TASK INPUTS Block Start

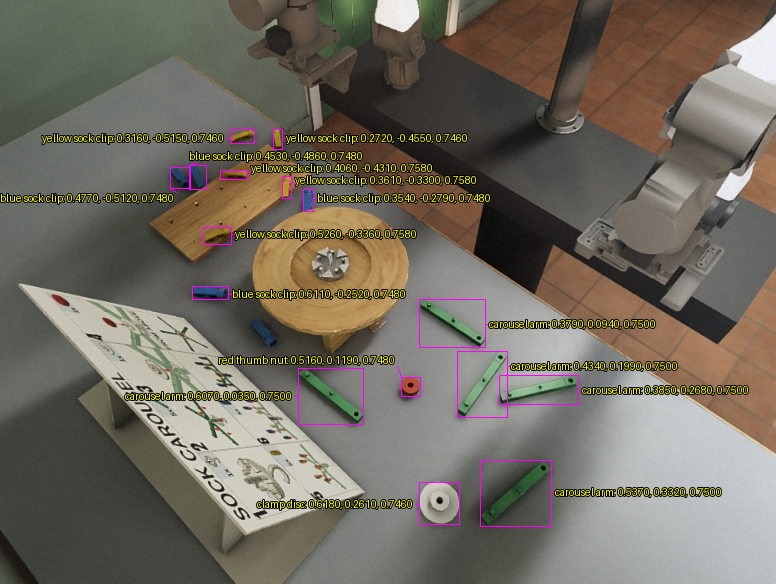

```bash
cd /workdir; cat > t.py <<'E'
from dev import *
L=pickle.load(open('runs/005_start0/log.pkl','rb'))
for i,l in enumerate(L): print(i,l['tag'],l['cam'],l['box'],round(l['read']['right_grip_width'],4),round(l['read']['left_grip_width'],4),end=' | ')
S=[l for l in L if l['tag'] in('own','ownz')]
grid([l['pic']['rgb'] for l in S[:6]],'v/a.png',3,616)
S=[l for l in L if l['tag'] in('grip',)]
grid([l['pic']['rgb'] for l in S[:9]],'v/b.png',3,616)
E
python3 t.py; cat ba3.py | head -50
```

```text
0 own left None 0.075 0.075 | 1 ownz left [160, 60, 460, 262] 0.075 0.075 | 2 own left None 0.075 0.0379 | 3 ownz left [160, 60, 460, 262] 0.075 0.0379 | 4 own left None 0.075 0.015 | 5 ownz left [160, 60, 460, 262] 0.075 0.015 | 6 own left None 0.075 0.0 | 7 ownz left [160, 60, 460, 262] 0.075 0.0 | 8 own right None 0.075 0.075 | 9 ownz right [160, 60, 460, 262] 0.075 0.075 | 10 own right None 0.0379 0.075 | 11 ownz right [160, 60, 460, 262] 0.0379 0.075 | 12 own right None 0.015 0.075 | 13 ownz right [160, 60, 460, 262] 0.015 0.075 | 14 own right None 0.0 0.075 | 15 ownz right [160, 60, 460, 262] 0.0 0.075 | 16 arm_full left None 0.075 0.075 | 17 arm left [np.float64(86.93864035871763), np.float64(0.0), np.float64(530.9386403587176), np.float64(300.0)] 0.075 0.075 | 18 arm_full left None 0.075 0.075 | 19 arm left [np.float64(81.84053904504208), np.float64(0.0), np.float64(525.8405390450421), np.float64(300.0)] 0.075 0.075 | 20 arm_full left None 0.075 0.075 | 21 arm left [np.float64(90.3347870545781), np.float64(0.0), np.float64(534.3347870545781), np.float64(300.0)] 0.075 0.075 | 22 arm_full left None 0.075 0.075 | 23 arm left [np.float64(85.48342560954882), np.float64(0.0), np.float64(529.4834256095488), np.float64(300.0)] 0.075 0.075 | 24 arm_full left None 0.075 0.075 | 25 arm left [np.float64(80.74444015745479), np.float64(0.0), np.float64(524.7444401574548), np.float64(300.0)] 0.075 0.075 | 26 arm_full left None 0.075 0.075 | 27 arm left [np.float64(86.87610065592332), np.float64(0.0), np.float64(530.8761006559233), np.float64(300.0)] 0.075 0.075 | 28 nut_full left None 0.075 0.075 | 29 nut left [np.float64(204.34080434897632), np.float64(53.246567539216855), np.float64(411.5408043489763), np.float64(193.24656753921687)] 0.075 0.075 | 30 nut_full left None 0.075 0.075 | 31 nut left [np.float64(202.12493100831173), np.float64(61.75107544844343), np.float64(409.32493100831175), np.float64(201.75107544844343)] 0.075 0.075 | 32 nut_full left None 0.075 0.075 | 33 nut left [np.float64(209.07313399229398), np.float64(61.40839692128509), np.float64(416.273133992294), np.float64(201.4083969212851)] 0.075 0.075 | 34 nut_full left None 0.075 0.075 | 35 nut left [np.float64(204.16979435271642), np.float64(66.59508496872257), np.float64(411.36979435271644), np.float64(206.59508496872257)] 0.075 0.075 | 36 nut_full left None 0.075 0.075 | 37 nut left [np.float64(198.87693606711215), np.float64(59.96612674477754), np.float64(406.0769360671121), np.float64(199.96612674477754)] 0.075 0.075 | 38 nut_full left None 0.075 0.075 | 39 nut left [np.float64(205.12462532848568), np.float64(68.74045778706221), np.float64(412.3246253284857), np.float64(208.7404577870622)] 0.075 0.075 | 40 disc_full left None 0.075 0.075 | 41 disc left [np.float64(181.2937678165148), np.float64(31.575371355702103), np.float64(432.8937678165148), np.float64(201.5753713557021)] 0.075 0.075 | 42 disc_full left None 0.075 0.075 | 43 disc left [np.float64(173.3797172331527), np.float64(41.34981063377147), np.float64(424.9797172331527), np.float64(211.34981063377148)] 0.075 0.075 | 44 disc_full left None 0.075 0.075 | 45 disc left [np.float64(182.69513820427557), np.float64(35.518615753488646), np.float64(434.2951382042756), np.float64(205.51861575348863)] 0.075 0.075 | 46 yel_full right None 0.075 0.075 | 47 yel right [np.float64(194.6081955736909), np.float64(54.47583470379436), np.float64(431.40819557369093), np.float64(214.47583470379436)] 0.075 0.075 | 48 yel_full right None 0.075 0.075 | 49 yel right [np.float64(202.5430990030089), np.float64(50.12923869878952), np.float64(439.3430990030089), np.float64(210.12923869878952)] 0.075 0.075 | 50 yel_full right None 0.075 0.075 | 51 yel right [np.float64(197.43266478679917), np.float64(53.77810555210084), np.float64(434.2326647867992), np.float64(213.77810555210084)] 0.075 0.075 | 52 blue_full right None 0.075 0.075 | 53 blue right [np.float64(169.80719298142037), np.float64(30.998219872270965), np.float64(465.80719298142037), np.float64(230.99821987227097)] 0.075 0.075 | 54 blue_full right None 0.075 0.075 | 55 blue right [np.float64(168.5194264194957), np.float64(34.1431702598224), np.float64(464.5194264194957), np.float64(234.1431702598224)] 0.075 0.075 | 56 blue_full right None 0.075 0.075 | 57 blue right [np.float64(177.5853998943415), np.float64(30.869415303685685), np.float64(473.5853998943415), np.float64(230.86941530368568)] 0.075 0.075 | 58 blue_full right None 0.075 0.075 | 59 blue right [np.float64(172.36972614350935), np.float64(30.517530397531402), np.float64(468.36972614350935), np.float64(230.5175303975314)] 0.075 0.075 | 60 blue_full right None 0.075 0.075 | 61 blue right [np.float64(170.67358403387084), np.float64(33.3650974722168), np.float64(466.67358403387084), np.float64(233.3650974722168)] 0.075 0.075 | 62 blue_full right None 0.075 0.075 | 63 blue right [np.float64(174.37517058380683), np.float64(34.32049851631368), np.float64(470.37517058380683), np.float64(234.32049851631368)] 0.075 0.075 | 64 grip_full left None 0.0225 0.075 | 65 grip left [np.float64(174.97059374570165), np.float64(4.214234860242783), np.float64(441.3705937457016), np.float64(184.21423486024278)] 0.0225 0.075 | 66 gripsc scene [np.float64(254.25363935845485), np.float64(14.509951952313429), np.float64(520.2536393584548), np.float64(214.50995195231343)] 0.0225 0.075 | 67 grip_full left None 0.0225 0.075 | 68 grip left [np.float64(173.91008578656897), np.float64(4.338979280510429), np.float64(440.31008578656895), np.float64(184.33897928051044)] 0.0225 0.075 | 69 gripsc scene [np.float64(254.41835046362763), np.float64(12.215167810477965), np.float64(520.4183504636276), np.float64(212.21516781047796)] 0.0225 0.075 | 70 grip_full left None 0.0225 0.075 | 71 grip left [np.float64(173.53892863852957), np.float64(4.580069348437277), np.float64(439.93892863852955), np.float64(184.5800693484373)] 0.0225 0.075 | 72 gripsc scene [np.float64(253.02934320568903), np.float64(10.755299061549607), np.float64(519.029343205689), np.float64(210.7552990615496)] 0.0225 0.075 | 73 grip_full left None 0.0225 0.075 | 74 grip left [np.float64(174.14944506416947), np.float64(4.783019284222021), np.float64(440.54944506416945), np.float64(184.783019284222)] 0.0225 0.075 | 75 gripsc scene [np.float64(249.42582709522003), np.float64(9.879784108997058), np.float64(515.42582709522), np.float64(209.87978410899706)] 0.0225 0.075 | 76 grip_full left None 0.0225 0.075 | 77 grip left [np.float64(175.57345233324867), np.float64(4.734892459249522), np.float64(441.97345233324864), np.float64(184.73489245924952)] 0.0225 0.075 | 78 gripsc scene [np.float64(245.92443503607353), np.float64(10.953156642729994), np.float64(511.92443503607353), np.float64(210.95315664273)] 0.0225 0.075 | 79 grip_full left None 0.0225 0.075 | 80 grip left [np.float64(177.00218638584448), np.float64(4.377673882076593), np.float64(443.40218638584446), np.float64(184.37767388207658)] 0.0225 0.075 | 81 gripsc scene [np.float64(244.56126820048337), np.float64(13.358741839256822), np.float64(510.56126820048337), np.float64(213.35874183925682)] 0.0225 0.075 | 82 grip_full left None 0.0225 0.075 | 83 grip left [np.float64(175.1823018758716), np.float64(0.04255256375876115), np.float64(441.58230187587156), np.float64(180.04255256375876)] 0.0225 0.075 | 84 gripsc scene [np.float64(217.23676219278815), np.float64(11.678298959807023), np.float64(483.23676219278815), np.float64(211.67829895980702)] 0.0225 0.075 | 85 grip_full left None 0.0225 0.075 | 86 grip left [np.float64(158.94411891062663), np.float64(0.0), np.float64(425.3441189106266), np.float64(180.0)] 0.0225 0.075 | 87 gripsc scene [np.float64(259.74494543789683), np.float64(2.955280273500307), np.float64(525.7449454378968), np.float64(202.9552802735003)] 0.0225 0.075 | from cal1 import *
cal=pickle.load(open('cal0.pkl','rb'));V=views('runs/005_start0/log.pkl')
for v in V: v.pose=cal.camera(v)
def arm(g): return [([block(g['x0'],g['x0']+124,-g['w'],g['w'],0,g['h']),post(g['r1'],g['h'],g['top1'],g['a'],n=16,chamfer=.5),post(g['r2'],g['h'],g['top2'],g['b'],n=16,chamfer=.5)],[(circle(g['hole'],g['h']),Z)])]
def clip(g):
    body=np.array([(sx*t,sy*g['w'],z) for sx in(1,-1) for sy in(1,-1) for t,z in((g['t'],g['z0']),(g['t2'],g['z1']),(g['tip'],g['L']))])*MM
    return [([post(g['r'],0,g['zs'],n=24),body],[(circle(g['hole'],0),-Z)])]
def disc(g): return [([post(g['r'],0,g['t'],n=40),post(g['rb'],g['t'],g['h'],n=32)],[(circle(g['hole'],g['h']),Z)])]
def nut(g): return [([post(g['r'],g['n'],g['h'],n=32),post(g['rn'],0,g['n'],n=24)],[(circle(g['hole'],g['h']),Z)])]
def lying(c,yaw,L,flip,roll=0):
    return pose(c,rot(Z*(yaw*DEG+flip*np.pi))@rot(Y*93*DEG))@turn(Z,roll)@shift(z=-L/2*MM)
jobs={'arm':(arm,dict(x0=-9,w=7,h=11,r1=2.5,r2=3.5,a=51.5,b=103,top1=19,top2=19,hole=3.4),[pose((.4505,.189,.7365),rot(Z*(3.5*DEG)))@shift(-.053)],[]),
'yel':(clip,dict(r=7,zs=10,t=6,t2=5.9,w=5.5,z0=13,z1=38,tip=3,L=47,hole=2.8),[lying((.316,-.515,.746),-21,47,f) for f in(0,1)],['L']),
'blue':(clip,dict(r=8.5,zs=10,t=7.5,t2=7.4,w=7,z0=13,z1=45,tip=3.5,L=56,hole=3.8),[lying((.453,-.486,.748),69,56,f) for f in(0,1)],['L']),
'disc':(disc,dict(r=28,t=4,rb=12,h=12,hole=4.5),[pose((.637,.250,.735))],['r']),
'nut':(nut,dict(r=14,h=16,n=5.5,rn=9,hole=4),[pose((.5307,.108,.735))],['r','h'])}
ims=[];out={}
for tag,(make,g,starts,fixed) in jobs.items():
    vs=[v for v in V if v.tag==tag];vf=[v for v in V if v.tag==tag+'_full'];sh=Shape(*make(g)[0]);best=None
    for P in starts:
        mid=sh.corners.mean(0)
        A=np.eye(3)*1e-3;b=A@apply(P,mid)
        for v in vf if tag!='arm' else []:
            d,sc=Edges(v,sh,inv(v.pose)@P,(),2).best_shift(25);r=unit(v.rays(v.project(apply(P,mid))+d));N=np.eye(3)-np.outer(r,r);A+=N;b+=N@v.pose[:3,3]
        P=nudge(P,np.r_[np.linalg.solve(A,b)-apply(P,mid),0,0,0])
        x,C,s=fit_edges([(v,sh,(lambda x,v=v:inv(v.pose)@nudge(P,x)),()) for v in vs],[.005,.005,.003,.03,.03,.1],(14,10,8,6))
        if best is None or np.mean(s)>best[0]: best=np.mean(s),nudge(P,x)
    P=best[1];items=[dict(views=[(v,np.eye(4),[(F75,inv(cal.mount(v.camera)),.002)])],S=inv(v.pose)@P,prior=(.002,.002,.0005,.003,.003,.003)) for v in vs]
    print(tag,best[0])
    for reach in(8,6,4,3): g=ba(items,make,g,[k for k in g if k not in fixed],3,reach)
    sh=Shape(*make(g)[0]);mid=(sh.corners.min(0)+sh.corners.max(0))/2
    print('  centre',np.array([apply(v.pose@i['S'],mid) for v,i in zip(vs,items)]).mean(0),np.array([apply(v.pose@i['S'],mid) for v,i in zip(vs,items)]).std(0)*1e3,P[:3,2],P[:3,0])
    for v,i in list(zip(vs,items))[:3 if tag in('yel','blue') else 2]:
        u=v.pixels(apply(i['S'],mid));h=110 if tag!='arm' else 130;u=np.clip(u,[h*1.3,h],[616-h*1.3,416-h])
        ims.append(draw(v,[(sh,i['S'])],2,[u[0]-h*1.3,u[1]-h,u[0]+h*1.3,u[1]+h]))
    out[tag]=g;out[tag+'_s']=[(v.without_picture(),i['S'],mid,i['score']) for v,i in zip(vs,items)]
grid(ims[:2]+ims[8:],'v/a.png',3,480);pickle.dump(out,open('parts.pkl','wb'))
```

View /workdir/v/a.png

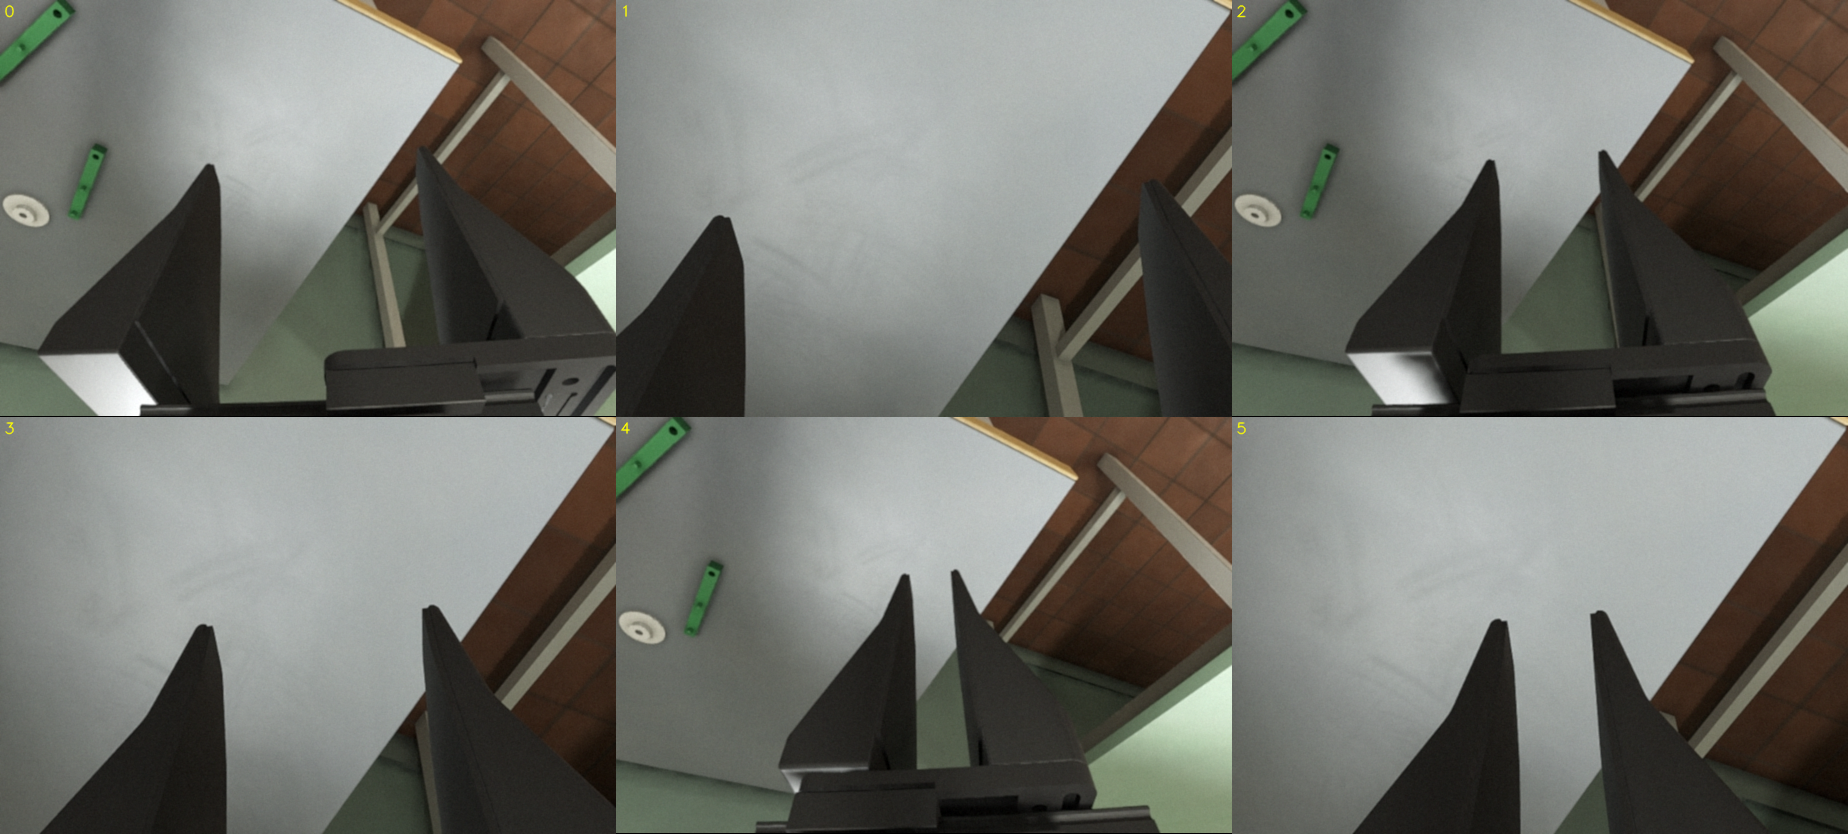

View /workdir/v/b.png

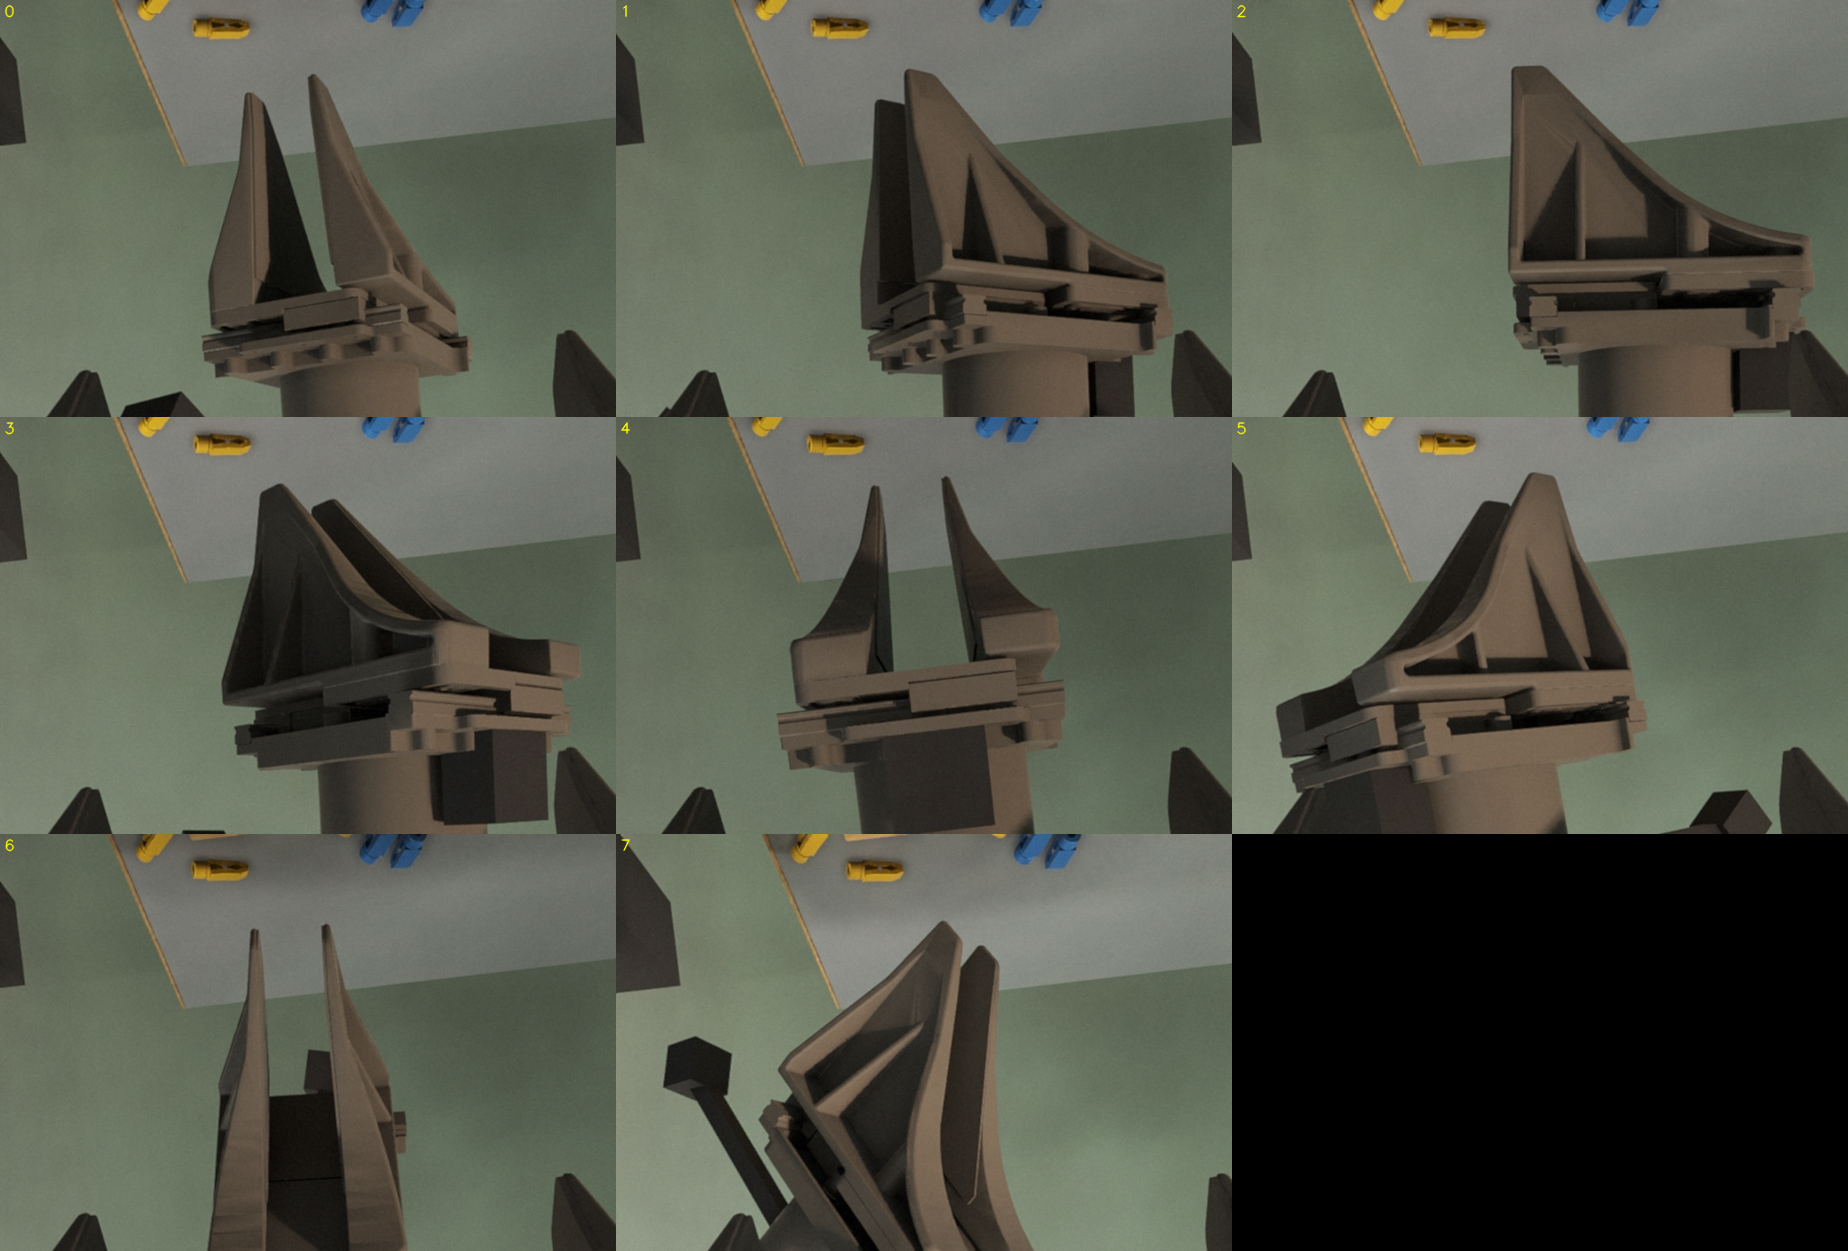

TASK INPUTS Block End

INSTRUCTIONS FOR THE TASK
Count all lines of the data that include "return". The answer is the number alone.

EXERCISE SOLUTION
5